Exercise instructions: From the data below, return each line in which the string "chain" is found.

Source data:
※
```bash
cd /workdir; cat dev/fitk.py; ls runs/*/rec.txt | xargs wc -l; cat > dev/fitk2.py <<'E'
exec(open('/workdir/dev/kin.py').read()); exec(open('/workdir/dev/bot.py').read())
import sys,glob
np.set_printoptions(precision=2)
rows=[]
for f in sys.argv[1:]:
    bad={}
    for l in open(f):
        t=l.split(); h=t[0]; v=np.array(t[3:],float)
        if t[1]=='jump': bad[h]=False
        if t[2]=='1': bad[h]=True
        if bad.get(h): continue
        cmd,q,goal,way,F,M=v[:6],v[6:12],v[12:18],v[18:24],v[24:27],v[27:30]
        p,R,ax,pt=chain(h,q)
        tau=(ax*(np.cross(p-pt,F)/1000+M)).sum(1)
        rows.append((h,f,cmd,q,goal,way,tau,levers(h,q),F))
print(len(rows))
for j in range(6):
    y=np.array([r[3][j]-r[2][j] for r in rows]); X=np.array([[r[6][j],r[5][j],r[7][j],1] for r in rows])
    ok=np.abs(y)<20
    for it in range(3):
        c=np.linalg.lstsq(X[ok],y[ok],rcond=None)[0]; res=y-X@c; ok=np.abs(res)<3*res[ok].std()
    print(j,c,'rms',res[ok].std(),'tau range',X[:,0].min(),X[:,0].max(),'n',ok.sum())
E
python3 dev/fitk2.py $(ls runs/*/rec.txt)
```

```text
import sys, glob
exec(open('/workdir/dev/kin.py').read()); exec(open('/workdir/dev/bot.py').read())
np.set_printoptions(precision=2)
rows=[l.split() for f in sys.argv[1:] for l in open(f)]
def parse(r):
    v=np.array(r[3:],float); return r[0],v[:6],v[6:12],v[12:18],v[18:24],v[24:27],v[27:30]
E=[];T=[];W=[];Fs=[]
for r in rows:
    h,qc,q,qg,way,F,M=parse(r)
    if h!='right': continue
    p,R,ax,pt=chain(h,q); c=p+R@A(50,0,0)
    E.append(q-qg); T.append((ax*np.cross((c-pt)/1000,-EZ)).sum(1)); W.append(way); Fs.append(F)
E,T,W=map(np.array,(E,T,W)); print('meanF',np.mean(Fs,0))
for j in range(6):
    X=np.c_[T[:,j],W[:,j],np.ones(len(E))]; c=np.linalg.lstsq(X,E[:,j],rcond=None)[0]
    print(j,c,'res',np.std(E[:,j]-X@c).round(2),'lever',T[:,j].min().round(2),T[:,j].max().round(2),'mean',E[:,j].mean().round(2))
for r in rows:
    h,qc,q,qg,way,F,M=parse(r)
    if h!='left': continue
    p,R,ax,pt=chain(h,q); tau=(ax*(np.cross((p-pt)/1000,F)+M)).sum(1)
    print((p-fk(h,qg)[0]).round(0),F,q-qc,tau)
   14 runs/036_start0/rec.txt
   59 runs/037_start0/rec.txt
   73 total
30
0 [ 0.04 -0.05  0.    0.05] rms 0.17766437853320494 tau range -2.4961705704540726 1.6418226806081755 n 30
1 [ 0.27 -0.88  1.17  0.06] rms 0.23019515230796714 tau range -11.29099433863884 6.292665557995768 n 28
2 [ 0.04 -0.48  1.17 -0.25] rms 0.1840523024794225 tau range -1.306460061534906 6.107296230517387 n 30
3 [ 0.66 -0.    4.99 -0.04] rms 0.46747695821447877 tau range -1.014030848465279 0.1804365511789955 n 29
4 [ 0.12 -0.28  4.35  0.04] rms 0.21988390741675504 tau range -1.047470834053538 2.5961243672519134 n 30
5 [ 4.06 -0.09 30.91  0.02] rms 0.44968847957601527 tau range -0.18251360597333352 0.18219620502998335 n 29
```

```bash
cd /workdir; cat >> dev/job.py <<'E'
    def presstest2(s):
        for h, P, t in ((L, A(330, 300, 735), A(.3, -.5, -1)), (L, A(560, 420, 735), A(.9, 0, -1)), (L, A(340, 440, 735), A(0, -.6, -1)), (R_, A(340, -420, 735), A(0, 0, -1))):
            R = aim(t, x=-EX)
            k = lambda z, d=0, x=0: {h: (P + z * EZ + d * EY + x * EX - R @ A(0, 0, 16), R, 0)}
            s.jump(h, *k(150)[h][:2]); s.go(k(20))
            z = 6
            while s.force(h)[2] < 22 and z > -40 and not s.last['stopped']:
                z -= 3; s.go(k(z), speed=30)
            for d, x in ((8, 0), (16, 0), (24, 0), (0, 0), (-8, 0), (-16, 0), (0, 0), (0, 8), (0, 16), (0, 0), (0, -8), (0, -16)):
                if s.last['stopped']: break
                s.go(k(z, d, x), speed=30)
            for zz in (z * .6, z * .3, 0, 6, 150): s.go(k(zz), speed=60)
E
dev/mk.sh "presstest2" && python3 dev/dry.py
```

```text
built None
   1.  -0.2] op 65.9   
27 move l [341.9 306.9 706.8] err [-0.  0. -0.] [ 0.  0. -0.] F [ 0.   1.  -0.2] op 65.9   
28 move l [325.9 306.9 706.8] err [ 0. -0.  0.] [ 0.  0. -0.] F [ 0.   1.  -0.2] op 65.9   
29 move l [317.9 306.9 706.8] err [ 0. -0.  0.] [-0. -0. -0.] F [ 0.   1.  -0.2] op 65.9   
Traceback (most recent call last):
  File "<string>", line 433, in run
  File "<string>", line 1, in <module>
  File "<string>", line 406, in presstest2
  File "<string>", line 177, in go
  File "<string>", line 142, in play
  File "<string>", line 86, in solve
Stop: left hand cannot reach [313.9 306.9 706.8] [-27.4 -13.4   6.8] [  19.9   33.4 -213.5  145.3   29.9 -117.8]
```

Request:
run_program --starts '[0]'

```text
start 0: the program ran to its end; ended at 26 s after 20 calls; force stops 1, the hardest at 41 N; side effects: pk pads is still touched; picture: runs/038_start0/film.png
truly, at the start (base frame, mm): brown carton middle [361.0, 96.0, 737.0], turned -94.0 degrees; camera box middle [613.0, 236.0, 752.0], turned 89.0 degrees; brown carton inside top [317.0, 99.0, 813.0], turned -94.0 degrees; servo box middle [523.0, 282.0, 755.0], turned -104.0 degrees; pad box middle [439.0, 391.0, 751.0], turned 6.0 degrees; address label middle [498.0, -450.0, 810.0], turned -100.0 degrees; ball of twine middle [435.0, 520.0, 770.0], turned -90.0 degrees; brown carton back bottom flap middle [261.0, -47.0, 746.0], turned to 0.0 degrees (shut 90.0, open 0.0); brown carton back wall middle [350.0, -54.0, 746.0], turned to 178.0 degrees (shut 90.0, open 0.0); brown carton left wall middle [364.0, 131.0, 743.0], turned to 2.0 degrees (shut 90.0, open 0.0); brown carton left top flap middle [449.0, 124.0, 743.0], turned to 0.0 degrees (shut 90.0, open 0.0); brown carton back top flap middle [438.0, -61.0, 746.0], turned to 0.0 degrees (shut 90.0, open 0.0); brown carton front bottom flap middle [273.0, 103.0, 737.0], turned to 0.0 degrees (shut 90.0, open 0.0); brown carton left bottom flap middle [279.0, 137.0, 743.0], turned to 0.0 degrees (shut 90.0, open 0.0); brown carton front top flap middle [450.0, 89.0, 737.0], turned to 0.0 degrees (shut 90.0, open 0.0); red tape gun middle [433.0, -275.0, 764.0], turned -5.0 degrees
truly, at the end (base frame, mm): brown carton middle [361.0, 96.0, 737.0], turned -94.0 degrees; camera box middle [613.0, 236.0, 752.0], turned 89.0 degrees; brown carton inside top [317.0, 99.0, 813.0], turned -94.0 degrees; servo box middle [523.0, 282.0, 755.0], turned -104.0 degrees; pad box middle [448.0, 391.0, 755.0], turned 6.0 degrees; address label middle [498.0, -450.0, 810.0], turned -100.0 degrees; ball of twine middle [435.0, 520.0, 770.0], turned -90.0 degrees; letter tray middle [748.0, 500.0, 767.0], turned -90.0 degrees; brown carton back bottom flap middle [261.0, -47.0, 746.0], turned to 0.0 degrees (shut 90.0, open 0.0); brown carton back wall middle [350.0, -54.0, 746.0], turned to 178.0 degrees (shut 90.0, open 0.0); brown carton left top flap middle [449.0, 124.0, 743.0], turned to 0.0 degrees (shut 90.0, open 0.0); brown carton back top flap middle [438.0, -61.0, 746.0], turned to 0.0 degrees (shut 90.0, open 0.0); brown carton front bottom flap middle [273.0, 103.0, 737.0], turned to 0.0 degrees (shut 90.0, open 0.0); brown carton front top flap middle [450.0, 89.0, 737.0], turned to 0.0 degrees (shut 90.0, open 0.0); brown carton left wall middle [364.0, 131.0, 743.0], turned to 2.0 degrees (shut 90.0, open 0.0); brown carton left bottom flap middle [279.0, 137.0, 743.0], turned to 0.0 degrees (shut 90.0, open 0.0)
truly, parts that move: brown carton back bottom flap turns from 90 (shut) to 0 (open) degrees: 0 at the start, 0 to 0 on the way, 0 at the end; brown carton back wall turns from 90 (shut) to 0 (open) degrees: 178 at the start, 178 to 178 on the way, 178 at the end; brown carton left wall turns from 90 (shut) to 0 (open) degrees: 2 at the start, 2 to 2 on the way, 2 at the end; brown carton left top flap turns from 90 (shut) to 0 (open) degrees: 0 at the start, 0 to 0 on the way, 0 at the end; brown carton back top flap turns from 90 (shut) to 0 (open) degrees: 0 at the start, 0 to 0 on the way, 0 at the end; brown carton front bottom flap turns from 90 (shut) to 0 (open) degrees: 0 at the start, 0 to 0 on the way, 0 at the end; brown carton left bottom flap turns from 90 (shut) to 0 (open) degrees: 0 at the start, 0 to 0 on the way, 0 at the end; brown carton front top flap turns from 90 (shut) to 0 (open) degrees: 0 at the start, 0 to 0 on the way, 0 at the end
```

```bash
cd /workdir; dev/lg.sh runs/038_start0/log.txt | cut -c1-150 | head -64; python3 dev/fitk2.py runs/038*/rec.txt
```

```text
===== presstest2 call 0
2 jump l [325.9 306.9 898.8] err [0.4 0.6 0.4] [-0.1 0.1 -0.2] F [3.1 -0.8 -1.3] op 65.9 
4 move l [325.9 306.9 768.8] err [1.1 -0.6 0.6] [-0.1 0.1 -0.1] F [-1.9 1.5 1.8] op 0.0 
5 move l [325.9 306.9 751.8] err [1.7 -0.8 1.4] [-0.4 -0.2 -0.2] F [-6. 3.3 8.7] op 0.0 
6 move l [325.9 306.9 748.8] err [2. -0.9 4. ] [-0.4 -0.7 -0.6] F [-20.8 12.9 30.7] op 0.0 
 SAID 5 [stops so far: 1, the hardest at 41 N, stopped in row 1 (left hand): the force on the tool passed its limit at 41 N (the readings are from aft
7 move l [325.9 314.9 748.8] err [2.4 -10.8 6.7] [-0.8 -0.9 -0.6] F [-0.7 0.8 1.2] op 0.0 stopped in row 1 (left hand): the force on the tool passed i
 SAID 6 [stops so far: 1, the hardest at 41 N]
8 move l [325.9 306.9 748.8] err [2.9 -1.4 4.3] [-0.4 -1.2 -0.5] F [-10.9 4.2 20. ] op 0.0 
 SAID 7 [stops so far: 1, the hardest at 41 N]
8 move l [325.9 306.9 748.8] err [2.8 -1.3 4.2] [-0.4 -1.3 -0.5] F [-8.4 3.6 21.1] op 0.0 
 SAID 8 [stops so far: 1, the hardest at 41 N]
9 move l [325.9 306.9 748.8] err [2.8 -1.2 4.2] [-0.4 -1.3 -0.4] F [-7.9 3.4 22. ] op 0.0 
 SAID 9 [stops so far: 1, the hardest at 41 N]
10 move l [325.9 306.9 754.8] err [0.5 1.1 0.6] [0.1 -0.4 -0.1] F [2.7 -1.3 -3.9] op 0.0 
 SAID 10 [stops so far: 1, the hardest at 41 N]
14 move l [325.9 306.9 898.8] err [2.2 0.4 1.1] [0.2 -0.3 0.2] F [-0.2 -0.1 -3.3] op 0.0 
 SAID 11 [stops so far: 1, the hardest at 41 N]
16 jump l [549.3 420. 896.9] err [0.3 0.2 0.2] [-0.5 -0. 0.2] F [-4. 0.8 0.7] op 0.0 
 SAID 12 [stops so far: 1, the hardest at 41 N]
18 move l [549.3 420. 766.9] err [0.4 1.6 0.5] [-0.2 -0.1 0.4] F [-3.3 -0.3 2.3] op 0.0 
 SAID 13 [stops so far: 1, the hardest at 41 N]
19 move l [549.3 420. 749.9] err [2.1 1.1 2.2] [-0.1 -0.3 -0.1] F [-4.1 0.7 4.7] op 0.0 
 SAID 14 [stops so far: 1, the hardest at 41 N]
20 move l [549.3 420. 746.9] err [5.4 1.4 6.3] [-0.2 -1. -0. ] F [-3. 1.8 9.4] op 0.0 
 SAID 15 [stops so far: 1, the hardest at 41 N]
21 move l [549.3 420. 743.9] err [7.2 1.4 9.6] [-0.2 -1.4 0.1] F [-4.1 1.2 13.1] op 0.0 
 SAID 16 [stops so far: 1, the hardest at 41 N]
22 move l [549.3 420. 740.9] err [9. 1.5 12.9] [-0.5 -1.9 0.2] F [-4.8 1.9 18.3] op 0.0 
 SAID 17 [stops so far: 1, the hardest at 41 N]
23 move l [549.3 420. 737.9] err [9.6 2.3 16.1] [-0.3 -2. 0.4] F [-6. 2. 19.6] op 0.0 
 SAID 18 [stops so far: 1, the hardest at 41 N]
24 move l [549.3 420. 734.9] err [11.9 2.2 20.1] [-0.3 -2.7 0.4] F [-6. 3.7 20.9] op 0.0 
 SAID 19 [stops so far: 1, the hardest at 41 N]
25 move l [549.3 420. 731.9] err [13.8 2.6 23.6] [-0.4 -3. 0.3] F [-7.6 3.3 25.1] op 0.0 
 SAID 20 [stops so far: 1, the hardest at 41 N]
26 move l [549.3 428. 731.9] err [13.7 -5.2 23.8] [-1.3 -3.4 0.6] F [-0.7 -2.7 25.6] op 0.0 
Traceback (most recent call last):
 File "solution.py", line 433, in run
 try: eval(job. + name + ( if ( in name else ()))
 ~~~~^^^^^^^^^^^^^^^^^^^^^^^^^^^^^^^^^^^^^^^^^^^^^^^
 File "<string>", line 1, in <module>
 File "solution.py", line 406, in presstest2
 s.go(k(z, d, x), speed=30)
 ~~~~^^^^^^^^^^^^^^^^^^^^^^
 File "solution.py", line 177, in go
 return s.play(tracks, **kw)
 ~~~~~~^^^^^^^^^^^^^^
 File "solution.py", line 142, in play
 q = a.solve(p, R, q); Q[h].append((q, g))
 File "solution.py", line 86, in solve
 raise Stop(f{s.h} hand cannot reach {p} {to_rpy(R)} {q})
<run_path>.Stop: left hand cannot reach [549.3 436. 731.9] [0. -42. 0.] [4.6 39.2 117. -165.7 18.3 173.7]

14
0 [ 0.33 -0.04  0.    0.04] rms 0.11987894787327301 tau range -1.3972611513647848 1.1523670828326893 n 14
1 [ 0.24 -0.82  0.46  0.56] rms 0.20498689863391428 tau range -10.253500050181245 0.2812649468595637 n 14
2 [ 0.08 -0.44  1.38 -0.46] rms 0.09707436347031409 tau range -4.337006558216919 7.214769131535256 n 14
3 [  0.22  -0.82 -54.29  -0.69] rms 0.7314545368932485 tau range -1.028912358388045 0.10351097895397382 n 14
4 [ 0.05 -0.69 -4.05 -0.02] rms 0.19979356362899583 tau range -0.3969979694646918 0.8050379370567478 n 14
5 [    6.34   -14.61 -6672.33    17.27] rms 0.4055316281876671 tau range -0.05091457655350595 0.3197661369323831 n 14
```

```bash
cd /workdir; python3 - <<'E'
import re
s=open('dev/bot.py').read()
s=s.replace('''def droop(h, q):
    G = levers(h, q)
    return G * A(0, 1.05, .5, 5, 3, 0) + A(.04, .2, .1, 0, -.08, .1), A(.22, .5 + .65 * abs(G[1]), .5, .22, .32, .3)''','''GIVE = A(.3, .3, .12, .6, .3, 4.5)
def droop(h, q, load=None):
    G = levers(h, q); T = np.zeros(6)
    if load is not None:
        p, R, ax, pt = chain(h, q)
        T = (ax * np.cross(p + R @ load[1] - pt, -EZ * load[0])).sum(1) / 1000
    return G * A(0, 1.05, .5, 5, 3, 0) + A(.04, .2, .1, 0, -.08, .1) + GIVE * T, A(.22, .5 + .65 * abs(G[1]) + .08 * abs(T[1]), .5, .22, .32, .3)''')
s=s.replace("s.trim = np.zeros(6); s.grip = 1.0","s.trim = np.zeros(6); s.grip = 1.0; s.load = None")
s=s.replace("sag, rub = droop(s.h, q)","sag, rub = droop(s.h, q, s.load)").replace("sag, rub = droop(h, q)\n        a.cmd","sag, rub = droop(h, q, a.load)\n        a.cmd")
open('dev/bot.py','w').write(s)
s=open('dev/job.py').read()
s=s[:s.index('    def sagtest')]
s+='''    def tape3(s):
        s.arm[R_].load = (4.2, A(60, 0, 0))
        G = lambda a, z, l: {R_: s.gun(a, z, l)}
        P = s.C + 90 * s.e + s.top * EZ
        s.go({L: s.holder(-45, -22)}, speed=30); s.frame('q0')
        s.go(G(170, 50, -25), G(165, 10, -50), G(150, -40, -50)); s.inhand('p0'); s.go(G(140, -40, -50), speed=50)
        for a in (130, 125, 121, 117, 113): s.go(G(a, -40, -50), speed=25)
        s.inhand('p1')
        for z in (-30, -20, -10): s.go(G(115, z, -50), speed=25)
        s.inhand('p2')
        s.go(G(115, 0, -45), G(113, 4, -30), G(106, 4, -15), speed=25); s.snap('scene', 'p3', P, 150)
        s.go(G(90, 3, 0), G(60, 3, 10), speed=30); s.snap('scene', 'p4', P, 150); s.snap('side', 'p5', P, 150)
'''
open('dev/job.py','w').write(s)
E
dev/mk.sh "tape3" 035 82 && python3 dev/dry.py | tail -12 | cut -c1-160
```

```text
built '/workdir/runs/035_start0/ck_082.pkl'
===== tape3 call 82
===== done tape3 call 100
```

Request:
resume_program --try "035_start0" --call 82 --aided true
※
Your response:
        p,R,ax,pt=chain(h,q)
    p,R,ax,pt=chain(h,q); c=p+R@A(50,0,0)
    p,R,ax,pt=chain(h,q); tau=(ax*(np.cross((p-pt)/1000,F)+M)).sum(1)
        p, R, ax, pt = chain(h, q)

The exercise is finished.